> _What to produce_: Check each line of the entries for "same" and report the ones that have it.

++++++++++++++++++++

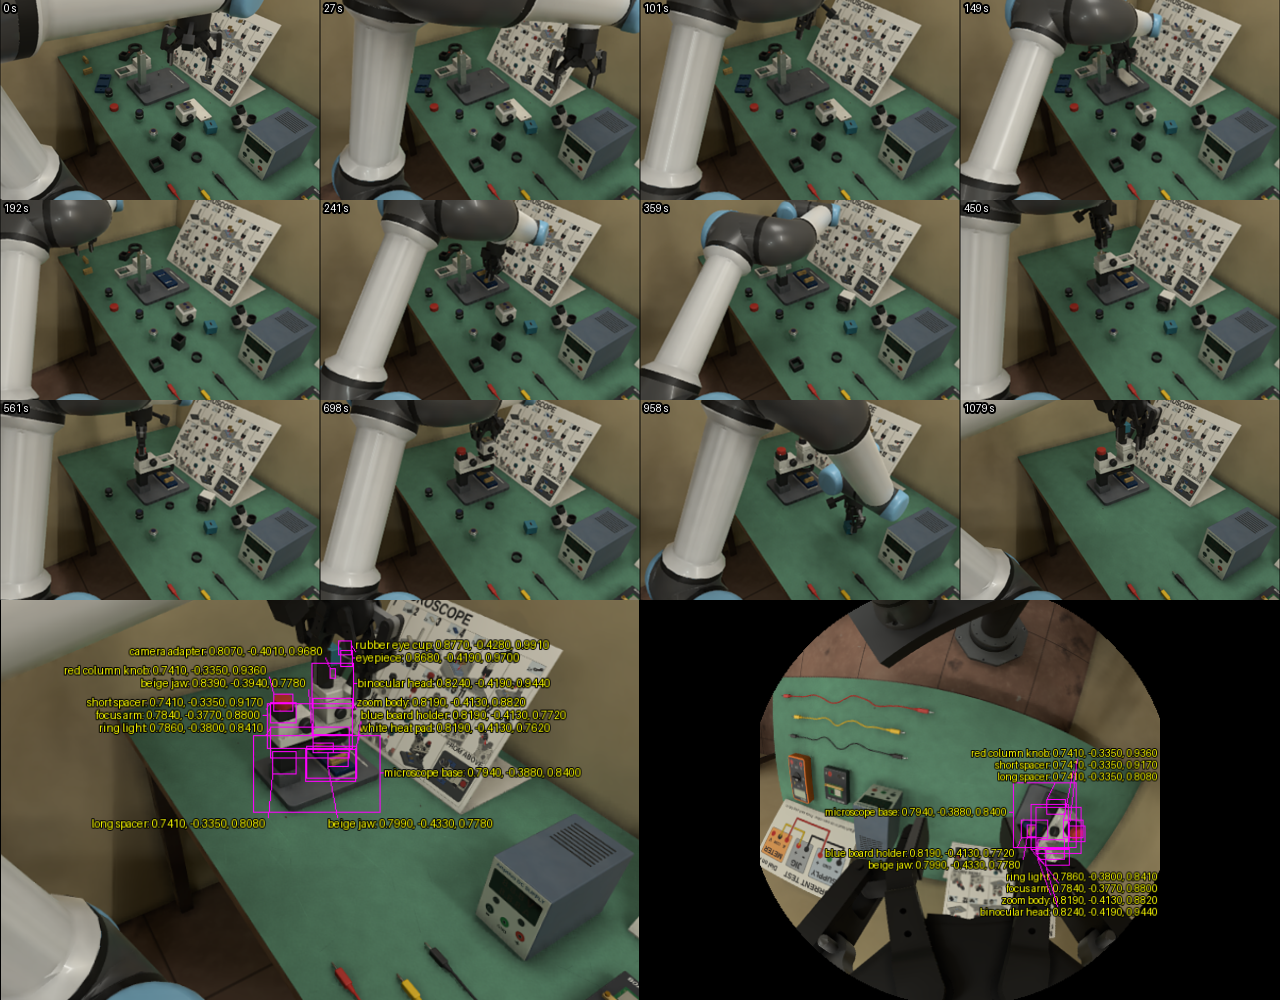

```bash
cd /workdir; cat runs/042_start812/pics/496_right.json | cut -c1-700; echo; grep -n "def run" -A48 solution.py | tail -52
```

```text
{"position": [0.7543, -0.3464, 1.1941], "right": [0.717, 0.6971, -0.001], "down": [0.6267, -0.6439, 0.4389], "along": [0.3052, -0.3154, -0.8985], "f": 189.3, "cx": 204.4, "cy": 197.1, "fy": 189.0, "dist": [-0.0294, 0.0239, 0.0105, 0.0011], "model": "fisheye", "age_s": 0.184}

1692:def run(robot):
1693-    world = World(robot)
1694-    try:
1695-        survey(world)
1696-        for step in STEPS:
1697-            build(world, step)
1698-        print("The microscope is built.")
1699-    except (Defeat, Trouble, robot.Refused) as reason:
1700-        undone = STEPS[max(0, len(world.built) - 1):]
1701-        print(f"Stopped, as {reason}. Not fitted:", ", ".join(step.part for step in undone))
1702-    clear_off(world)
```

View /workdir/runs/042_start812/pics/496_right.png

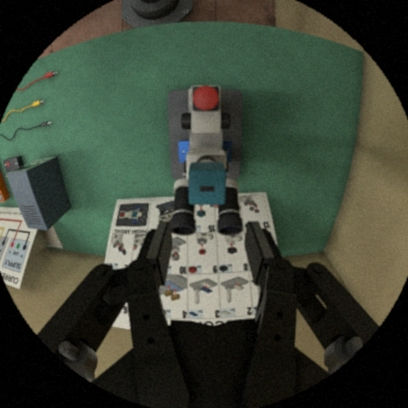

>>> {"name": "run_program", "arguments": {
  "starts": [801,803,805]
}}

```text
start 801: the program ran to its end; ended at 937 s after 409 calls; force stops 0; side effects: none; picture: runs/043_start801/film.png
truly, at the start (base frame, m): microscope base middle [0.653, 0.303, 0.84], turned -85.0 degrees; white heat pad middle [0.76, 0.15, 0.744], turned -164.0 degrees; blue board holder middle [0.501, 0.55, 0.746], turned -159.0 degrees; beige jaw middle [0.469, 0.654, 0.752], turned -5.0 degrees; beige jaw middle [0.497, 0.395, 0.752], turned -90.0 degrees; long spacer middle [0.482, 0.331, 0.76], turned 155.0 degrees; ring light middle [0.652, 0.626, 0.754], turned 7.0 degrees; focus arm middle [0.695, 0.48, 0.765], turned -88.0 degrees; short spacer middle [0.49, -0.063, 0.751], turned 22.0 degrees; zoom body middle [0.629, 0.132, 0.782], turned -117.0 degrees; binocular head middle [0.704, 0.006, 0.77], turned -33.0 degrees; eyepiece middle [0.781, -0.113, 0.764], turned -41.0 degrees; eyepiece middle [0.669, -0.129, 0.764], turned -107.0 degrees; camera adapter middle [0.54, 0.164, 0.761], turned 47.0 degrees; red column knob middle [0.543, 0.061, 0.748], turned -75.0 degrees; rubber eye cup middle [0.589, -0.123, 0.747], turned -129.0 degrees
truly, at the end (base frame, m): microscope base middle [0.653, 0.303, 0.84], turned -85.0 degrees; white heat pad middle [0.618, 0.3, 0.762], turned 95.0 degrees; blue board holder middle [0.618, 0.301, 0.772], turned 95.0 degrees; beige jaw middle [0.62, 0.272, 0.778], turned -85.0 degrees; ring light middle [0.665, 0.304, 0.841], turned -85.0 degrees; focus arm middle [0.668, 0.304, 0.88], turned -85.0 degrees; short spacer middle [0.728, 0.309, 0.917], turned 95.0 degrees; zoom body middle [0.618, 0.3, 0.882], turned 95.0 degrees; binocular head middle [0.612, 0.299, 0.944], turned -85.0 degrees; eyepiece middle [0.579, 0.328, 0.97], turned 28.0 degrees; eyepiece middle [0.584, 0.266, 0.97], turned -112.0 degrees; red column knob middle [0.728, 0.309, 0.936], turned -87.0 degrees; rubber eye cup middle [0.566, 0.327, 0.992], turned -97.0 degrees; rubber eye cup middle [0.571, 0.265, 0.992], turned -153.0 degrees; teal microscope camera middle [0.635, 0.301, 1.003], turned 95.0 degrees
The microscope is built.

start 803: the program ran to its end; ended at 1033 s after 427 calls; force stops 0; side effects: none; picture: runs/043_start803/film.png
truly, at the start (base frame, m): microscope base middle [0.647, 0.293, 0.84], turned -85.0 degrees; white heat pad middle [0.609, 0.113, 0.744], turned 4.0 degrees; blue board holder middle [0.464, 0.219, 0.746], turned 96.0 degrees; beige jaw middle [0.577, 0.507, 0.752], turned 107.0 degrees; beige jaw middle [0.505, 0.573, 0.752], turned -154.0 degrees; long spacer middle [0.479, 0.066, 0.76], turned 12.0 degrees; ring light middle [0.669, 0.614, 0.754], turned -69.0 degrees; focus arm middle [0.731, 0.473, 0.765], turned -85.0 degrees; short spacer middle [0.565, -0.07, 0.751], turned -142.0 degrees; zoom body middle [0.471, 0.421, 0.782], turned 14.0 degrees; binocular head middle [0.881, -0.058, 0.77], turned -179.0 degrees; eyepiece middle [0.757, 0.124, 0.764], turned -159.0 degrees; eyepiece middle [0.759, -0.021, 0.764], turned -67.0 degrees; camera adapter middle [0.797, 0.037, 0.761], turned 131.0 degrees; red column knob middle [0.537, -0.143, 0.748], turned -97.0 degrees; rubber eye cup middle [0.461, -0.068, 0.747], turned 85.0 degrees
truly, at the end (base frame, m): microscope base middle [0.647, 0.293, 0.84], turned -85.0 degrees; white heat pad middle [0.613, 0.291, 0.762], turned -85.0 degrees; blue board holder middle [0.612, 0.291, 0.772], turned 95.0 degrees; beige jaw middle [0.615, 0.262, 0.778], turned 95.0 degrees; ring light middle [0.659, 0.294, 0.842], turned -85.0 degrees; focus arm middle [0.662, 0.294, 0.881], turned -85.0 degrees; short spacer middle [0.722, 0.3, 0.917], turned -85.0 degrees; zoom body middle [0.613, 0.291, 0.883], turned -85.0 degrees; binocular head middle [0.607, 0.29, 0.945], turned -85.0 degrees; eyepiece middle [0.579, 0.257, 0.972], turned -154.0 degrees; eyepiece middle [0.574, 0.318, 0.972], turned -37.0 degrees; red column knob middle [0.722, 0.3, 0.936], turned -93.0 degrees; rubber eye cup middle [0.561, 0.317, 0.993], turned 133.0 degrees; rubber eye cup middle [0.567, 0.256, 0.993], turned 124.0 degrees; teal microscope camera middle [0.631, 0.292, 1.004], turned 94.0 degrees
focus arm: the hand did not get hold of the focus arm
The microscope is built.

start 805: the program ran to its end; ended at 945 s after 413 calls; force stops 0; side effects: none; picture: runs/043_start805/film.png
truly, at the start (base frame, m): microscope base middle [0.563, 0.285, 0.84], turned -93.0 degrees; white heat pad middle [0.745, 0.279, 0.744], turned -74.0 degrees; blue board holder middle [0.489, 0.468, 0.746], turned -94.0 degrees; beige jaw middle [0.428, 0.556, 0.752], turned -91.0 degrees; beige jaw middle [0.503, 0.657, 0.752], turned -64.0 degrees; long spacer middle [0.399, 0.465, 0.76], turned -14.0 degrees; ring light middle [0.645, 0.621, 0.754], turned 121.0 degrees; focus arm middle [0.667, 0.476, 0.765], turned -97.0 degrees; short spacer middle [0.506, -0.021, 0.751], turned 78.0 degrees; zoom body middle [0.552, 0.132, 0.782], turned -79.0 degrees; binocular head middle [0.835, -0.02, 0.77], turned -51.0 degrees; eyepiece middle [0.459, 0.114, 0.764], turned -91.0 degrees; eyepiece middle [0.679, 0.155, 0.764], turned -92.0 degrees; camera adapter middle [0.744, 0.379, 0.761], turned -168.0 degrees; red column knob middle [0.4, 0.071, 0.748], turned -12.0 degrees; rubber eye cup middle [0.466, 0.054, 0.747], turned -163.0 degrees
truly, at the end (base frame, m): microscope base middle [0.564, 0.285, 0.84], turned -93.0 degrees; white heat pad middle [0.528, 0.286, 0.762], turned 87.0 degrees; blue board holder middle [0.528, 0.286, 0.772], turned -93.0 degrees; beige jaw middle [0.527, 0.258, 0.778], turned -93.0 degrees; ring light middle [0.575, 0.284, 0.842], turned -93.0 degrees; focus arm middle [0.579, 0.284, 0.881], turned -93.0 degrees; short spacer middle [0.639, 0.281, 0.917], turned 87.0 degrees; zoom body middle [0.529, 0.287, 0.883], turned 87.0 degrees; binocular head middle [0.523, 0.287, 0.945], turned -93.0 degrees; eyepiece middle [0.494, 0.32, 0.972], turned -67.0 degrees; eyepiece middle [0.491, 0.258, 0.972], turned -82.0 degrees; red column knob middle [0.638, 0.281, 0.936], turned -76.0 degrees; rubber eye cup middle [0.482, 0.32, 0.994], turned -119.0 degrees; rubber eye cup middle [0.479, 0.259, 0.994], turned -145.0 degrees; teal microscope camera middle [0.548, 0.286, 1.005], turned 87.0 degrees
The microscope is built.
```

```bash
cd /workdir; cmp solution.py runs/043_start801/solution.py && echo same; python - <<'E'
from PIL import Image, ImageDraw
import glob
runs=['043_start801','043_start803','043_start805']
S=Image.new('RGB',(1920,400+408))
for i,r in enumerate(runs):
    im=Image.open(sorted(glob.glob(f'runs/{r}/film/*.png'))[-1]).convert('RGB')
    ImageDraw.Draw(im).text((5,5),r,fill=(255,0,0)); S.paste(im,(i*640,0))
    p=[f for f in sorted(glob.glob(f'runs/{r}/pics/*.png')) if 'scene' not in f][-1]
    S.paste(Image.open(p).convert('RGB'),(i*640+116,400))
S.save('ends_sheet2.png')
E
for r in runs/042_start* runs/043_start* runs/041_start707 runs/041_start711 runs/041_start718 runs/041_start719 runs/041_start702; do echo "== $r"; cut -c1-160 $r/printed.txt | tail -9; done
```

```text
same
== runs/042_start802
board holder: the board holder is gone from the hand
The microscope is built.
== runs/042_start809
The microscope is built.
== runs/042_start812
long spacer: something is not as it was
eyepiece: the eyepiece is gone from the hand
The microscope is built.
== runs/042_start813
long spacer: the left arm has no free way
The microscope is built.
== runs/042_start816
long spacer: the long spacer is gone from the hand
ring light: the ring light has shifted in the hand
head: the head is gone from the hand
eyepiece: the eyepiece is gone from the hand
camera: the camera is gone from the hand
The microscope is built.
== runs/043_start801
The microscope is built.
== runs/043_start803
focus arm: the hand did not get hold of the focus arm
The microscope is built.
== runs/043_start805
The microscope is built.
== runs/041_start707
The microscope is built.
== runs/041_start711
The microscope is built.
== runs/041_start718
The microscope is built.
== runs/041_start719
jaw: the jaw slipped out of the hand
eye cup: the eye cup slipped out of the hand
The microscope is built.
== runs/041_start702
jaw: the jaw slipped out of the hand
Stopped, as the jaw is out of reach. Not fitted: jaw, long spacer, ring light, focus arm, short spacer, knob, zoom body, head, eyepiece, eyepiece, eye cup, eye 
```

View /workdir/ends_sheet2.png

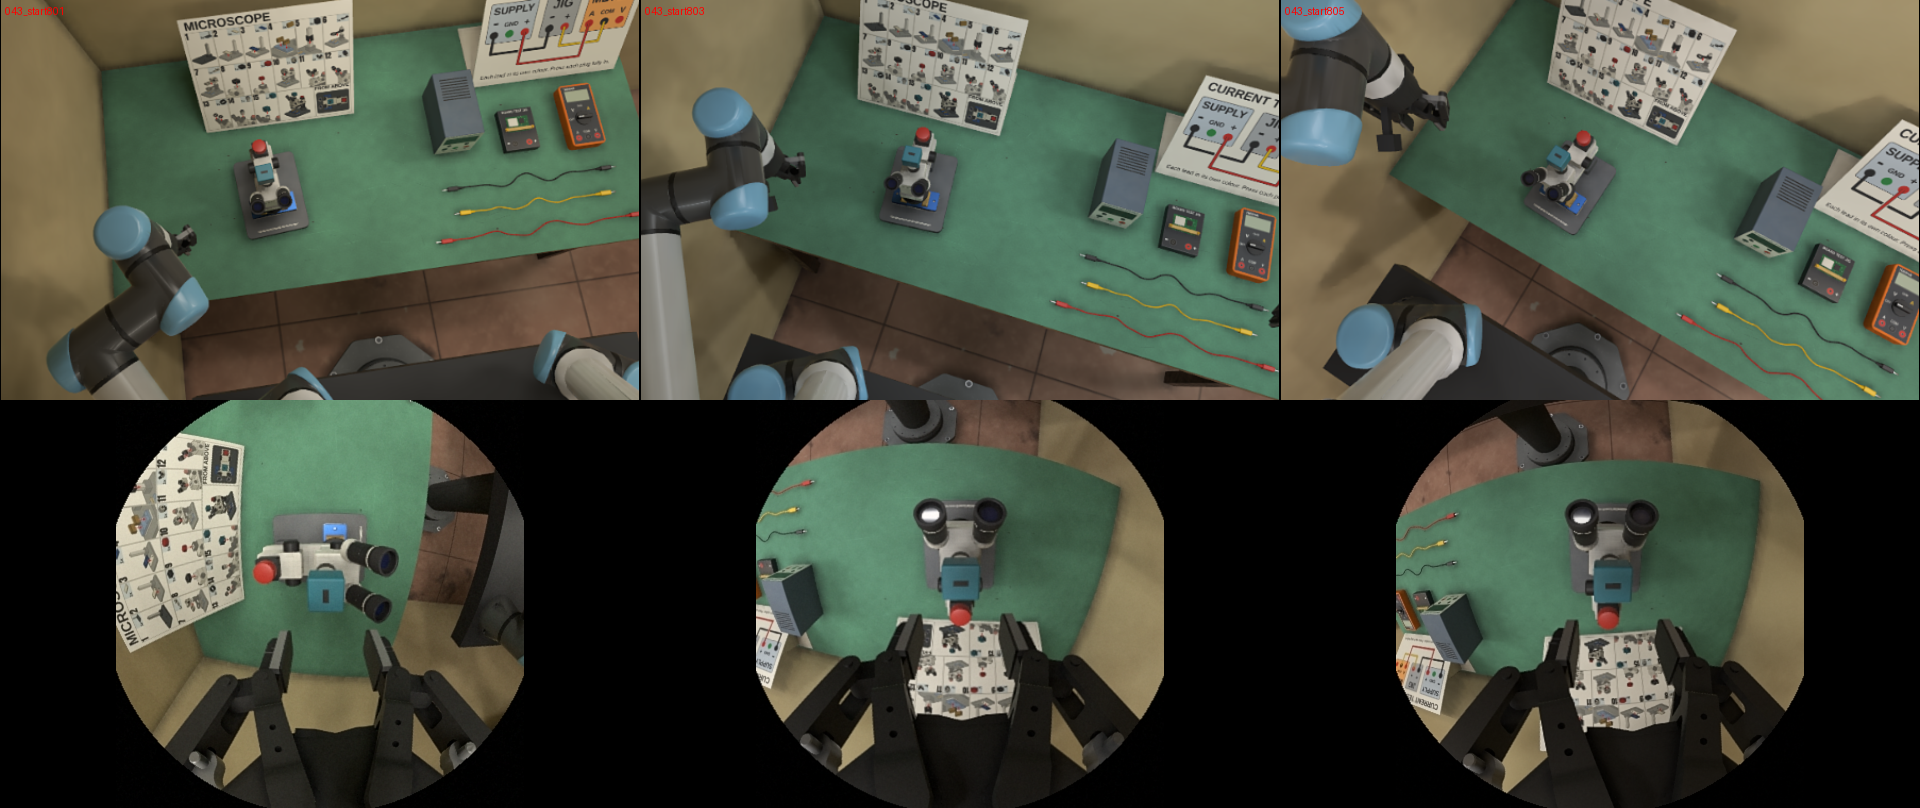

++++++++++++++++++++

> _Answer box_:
cd /workdir; cmp solution.py runs/043_start801/solution.py && echo same; python - <<'E'
same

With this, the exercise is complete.